To apply evolutionarily informed therapies, physicians will need continuous or repeated measures of how the tumor and the constituent cancer cells are changing over time and space. Regular measurements of serum markers and clinical imaging provide some of the best time series of tumor dynamics.

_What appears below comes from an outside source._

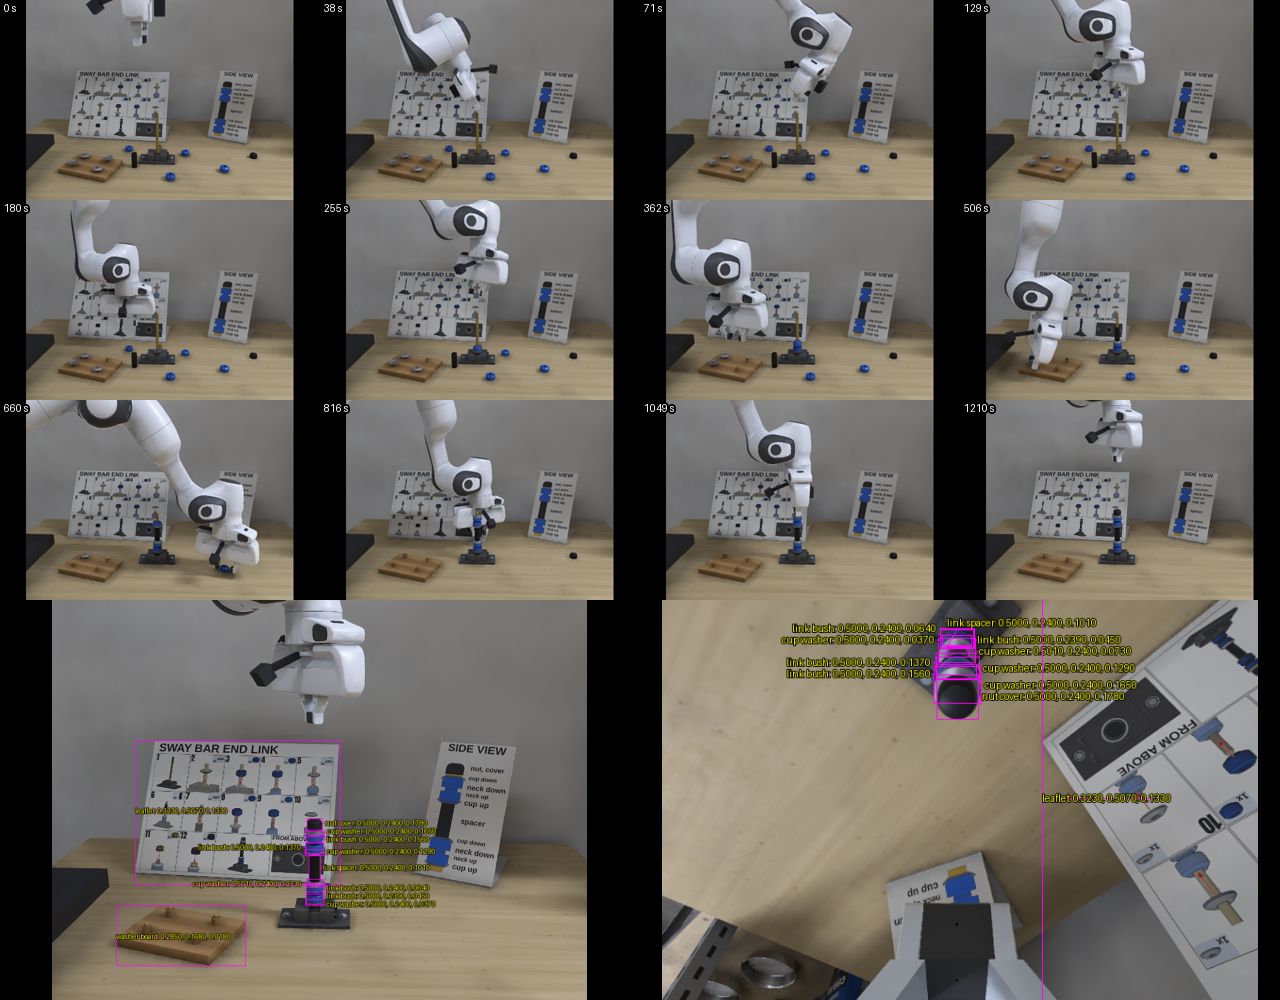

There is a need to convert clinical data into a dynamical understanding of the impact of therapy on the tumor ecosystem and the distribution, abundance, and phenotypes of the resident cancer cells. The analysis and understanding of diverse sources of time series data invite patient-specific computational models.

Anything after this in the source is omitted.